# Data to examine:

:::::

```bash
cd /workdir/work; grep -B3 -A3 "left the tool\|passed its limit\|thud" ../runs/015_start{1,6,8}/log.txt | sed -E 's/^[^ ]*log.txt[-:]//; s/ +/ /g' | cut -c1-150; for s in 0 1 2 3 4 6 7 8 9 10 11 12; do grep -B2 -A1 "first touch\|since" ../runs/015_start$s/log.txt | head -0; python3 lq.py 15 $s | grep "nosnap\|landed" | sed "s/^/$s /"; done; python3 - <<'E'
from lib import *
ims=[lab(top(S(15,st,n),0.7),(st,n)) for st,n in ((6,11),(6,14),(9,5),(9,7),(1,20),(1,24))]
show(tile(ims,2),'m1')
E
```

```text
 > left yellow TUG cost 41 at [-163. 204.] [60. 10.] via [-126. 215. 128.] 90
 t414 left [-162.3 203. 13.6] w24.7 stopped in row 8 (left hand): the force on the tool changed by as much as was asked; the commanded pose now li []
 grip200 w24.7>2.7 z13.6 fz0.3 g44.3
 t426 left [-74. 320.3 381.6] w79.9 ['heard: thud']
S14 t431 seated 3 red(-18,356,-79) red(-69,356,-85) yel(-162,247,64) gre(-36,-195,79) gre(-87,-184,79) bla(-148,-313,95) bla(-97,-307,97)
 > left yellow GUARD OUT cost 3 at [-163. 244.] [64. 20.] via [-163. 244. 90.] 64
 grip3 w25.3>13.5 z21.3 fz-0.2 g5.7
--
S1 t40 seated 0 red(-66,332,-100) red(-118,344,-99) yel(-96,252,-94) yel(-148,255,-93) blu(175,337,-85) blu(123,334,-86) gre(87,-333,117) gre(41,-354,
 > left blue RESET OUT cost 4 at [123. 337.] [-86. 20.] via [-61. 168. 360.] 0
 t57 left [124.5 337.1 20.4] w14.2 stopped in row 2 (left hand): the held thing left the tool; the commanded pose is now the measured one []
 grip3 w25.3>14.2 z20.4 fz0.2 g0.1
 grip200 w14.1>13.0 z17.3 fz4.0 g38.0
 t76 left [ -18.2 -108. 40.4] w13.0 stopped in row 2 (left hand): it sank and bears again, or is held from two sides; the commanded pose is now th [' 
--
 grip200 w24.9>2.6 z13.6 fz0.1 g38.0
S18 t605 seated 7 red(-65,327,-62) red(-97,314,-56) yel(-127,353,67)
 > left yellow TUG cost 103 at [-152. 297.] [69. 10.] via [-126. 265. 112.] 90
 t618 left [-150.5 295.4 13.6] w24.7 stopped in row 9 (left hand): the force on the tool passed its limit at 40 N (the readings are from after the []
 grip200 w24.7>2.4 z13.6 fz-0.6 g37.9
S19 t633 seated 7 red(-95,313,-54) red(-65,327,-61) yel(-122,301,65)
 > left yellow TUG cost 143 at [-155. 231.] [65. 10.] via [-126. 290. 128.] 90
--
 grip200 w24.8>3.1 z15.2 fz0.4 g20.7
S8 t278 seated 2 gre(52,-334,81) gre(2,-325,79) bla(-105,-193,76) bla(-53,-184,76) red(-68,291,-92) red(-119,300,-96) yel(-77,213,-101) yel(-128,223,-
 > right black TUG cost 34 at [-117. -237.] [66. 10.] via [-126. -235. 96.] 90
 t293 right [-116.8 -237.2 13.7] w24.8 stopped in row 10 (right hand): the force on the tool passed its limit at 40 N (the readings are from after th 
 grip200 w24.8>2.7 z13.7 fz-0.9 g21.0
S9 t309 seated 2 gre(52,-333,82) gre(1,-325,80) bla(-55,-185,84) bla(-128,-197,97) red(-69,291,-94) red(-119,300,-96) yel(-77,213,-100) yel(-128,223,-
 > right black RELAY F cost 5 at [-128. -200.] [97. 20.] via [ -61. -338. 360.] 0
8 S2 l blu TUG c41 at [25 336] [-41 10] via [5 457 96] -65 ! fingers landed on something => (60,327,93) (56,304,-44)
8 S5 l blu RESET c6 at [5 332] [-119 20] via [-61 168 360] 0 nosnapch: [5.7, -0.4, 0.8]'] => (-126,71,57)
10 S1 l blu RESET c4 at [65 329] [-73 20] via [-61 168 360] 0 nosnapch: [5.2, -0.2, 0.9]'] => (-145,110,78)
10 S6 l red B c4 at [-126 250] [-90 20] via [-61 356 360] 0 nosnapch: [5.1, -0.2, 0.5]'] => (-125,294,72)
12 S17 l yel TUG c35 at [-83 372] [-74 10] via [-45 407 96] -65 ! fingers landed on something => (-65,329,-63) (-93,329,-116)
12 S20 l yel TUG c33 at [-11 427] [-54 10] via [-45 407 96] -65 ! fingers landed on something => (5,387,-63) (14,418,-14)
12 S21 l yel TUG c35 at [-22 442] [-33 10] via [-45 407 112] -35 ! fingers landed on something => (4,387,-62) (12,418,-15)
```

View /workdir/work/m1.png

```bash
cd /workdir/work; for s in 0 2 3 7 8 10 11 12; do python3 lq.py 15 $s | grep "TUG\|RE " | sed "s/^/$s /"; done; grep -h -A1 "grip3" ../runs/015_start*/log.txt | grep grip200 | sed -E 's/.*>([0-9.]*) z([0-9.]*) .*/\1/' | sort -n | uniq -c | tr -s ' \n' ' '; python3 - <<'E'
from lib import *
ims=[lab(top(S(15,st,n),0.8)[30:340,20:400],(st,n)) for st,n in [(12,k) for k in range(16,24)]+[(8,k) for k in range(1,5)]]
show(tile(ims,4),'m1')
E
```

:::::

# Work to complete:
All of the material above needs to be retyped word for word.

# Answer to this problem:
```bash
cd /workdir/work; grep -B3 -A3 "left the tool\|passed its limit\|thud" ../runs/015_start{1,6,8}/log.txt | sed -E 's/^[^ ]*log.txt[-:]//; s/ +/ /g' | cut -c1-150; for s in 0 1 2 3 4 6 7 8 9 10 11 12; do grep -B2 -A1 "first touch\|since" ../runs/015_start$s/log.txt | head -0; python3 lq.py 15 $s | grep "nosnap\|landed" | sed "s/^/$s /"; done; python3 - <<'E'
from lib import *
ims=[lab(top(S(15,st,n),0.7),(st,n)) for st,n in ((6,11),(6,14),(9,5),(9,7),(1,20),(1,24))]
show(tile(ims,2),'m1')
E
```

```text
 > left yellow TUG cost 41 at [-163. 204.] [60. 10.] via [-126. 215. 128.] 90
 t414 left [-162.3 203. 13.6] w24.7 stopped in row 8 (left hand): the force on the tool changed by as much as was asked; the commanded pose now li []
 grip200 w24.7>2.7 z13.6 fz0.3 g44.3
 t426 left [-74. 320.3 381.6] w79.9 ['heard: thud']
S14 t431 seated 3 red(-18,356,-79) red(-69,356,-85) yel(-162,247,64) gre(-36,-195,79) gre(-87,-184,79) bla(-148,-313,95) bla(-97,-307,97)
 > left yellow GUARD OUT cost 3 at [-163. 244.] [64. 20.] via [-163. 244. 90.] 64
 grip3 w25.3>13.5 z21.3 fz-0.2 g5.7
--
S1 t40 seated 0 red(-66,332,-100) red(-118,344,-99) yel(-96,252,-94) yel(-148,255,-93) blu(175,337,-85) blu(123,334,-86) gre(87,-333,117) gre(41,-354,
 > left blue RESET OUT cost 4 at [123. 337.] [-86. 20.] via [-61. 168. 360.] 0
 t57 left [124.5 337.1 20.4] w14.2 stopped in row 2 (left hand): the held thing left the tool; the commanded pose is now the measured one []
 grip3 w25.3>14.2 z20.4 fz0.2 g0.1
 grip200 w14.1>13.0 z17.3 fz4.0 g38.0
 t76 left [ -18.2 -108. 40.4] w13.0 stopped in row 2 (left hand): it sank and bears again, or is held from two sides; the commanded pose is now th [' 
--
 grip200 w24.9>2.6 z13.6 fz0.1 g38.0
S18 t605 seated 7 red(-65,327,-62) red(-97,314,-56) yel(-127,353,67)
 > left yellow TUG cost 103 at [-152. 297.] [69. 10.] via [-126. 265. 112.] 90
 t618 left [-150.5 295.4 13.6] w24.7 stopped in row 9 (left hand): the force on the tool passed its limit at 40 N (the readings are from after the []
 grip200 w24.7>2.4 z13.6 fz-0.6 g37.9
S19 t633 seated 7 red(-95,313,-54) red(-65,327,-61) yel(-122,301,65)
 > left yellow TUG cost 143 at [-155. 231.] [65. 10.] via [-126. 290. 128.] 90
--
 grip200 w24.8>3.1 z15.2 fz0.4 g20.7
S8 t278 seated 2 gre(52,-334,81) gre(2,-325,79) bla(-105,-193,76) bla(-53,-184,76) red(-68,291,-92) red(-119,300,-96) yel(-77,213,-101) yel(-128,223,-
 > right black TUG cost 34 at [-117. -237.] [66. 10.] via [-126. -235. 96.] 90
 t293 right [-116.8 -237.2 13.7] w24.8 stopped in row 10 (right hand): the force on the tool passed its limit at 40 N (the readings are from after th 
 grip200 w24.8>2.7 z13.7 fz-0.9 g21.0
S9 t309 seated 2 gre(52,-333,82) gre(1,-325,80) bla(-55,-185,84) bla(-128,-197,97) red(-69,291,-94) red(-119,300,-96) yel(-77,213,-100) yel(-128,223,-
 > right black RELAY F cost 5 at [-128. -200.] [97. 20.] via [ -61. -338. 360.] 0
8 S2 l blu TUG c41 at [25 336] [-41 10] via [5 457 96] -65 ! fingers landed on something => (60,327,93) (56,304,-44)
8 S5 l blu RESET c6 at [5 332] [-119 20] via [-61 168 360] 0 nosnapch: [5.7, -0.4, 0.8]'] => (-126,71,57)
10 S1 l blu RESET c4 at [65 329] [-73 20] via [-61 168 360] 0 nosnapch: [5.2, -0.2, 0.9]'] => (-145,110,78)
10 S6 l red B c4 at [-126 250] [-90 20] via [-61 356 360] 0 nosnapch: [5.1, -0.2, 0.5]'] => (-125,294,72)
12 S17 l yel TUG c35 at [-83 372] [-74 10] via [-45 407 96] -65 ! fingers landed on something => (-65,329,-63) (-93,329,-116)
12 S20 l yel TUG c33 at [-11 427] [-54 10] via [-45 407 96] -65 ! fingers landed on something => (5,387,-63) (14,418,-14)
12 S21 l yel TUG c35 at [-22 442] [-33 10] via [-45 407 112] -35 ! fingers landed on something => (4,387,-62) (12,418,-15)
```

View /workdir/work/m1.png

```bash
cd /workdir/work; for s in 0 2 3 7 8 10 11 12; do python3 lq.py 15 $s | grep "TUG\|RE " | sed "s/^/$s /"; done; grep -h -A1 "grip3" ../runs/015_start*/log.txt | grep grip200 | sed -E 's/.*>([0-9.]*) z([0-9.]*) .*/\1/' | sort -n | uniq -c | tr -s ' \n' ' '; python3 - <<'E'
from lib import *
ims=[lab(top(S(15,st,n),0.8)[30:340,20:400],(st,n)) for st,n in [(12,k) for k in range(16,24)]+[(8,k) for k in range(1,5)]]
show(tile(ims,4),'m1')
E
```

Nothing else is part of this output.